Sunday, November 06, 2011

burning bush (Exodus 3 and 4), mission, call, creativity and Advent

I’ve been sitting for the last few months with the call of Moses in Exodus 3 and 4. A few months ago I heard it told well as a children’s story and really hit me. First, mission and the importance of beginning with our ears on. Second, call and what it means for me to respond to God’s call by simply giving my “staff” – my gifts, talents, experiences.

Over the weekend, as a way of trying to dwell further on the text, I googled burning bush icons. (I’m just about to finish an icon (another pioneer Jesus), so I’m beginning to feel my way toward my next icon project.) I could only find about four and one, was most intriguing. It is titled the Theotokos of the Unburnt Bush. (More here)

Mary is surrounded by the flames. She literally sits in the middle of the burning bush, while Jesus sits in the middle of Mary! I like how small Moses is, off and to the side, and the little angels up top, doing their spiritual play!

Textually, much of Jesus in the Gospels, especially in Matthew, is framed as the new Moses, leading a new Exodus. Thus visually, a burning bush icon that references Jesus is very Biblically astute.

What struck me was how visually it connects for me with that superb Advent icon, the Theotokos Orans icon.

Toward the end of last year, leading into Advent, I spent much time reflecting on the Orans icon and the implications for mission, church and pioneer leadership (here and here).

So there is something intuitive here for me, about the need to take of shoes for we stand on holy ground, about the mission of Moses as a forerunner of the mission of Jesus, about refinement, about possibilities.

Yes, I think I know what my next icon might be!

Posted by steve at 06:00 PM


  1. The angels reference this bit of Revelations 8:

    3 And another angel came and stood at the altar with a golden censer; and he was given much incense to mingle with the prayers of all the saints upon the golden altar before the throne;

    Comment by Christian — March 24, 2012 @ 12:17 am

  2. Do you know who wrote the one with Moses in the corner?

    Comment by Christian — March 24, 2012 @ 12:21 am

  3. Christian, there are lots of references to angels in Scriptures, so I’m curious as to why you link it so strongly to Revelation 8. Could it not be the angels in Luke 1 , that announce the birth of Christ and John?
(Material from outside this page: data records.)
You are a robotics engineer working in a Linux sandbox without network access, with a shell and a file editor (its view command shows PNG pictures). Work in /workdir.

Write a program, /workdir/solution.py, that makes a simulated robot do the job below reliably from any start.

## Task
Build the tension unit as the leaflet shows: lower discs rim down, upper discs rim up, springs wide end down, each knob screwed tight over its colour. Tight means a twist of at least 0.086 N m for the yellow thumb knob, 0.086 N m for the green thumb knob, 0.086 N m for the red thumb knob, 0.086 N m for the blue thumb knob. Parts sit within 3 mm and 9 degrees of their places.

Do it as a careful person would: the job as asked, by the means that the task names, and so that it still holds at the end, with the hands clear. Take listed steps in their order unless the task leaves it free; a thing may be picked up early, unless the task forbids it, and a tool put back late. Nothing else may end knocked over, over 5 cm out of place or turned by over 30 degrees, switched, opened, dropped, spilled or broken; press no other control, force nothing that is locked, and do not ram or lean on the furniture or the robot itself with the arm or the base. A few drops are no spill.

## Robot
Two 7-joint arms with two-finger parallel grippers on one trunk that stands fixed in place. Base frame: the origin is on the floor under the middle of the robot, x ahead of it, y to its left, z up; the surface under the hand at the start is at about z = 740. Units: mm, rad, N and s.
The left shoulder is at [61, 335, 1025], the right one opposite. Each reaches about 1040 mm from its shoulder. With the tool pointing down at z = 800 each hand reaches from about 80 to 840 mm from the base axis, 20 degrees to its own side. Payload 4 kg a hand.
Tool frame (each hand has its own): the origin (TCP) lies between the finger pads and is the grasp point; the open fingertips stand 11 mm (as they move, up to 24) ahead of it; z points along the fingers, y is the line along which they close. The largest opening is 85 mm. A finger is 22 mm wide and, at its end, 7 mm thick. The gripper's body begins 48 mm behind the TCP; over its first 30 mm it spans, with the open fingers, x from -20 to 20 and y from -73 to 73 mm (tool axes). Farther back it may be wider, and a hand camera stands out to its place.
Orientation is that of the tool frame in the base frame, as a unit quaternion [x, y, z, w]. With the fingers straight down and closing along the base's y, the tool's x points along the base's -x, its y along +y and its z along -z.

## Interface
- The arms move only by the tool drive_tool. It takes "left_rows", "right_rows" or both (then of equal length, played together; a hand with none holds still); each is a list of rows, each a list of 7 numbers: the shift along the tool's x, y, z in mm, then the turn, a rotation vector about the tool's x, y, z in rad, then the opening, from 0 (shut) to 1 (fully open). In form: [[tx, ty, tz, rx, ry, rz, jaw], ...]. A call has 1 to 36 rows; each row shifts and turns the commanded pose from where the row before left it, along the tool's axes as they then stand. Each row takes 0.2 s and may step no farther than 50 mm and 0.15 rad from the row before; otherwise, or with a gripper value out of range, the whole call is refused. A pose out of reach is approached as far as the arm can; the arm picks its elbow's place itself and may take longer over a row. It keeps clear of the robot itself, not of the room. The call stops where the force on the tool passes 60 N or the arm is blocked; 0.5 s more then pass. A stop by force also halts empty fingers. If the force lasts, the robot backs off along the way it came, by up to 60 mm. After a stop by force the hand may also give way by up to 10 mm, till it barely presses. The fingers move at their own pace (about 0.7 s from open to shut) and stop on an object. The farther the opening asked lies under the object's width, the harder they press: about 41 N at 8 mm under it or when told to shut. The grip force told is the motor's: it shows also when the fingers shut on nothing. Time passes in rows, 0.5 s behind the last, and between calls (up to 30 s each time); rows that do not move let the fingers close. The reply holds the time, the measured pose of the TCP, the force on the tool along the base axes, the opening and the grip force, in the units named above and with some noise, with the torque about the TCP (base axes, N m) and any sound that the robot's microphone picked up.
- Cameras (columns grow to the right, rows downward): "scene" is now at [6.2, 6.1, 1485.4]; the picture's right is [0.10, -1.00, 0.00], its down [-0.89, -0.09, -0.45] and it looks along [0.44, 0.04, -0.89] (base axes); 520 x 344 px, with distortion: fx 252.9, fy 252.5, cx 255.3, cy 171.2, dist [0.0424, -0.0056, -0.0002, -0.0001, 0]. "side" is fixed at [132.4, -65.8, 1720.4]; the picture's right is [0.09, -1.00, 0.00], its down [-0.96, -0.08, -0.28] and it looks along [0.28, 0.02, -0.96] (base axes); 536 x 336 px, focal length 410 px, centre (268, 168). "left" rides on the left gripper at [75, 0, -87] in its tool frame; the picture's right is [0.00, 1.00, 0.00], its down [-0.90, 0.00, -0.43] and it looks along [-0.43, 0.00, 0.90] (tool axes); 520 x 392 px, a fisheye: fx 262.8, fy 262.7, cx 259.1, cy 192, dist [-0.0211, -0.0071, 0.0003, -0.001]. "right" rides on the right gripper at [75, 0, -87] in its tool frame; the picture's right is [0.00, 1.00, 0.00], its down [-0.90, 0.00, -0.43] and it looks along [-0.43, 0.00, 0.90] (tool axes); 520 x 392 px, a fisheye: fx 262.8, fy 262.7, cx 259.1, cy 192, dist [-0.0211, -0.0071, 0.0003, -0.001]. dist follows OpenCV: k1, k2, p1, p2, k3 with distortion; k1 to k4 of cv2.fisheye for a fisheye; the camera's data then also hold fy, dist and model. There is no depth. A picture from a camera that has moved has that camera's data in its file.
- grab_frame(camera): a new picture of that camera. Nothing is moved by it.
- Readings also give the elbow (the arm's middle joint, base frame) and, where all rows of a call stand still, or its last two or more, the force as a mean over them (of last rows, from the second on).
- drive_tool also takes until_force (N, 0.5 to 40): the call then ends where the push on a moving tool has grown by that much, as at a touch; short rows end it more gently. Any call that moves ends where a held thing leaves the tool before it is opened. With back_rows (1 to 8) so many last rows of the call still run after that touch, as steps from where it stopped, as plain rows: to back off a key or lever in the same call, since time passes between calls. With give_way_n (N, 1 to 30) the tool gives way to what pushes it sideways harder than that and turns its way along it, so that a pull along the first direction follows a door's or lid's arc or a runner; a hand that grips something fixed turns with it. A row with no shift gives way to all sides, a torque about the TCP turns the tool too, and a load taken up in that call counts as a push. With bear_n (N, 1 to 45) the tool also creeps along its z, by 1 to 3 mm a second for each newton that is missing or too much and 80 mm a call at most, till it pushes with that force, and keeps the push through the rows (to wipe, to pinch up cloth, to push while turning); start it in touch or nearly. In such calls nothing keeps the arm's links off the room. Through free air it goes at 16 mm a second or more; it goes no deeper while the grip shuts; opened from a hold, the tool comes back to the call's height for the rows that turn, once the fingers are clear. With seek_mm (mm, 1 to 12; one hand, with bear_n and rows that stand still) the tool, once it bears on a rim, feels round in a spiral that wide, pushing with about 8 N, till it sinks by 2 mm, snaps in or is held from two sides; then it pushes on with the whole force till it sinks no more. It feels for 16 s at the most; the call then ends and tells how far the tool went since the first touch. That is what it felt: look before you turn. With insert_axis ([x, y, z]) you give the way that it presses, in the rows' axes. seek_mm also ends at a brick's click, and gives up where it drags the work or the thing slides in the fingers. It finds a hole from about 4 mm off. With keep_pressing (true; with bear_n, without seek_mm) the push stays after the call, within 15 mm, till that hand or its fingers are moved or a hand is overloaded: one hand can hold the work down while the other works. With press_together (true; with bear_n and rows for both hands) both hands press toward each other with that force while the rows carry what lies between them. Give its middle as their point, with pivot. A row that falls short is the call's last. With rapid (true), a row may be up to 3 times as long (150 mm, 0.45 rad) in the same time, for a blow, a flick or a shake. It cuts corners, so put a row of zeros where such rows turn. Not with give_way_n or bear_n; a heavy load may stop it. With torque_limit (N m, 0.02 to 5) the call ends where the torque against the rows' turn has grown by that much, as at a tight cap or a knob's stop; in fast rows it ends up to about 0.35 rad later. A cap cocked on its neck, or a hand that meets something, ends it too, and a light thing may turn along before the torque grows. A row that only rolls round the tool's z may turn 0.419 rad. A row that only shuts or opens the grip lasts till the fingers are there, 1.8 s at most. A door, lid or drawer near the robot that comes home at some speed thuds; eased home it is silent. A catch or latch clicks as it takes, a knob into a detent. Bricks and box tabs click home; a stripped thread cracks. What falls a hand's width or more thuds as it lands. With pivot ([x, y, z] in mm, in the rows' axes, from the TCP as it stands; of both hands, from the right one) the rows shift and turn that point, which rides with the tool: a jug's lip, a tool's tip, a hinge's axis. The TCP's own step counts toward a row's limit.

That would certainly link with the Mary figure, and the presence of the Christ within.

    In terms of “authorship” – it is rare for icons authors to name themselves – they see themselves pointing toward God and the church, rather than being individually creative.

    Thanks for dropping by 🙂


    Comment by steve — March 25, 2012 @ 6:08 pm

  4. the burning bush image according to holy tradition is the prefigurement of the birth of the messiah. the mystery that Mary by the holy spirit would give birth to the son of God , the divine clothed in humanity, he who is more expansive than the universe and cannot be contained. That she would not be consumed by the uncreated light of God . the light also seen at mt tabor. A more thorough explanation with references you can also google orthodox meaning of the burning bush. Hope this enriches your spiritual growth. To find the meaning and symbolism in byzantine icons you need to refer to orthodox hymnograhy , holy tradition and the insight of the holy church fathers. May god guide you.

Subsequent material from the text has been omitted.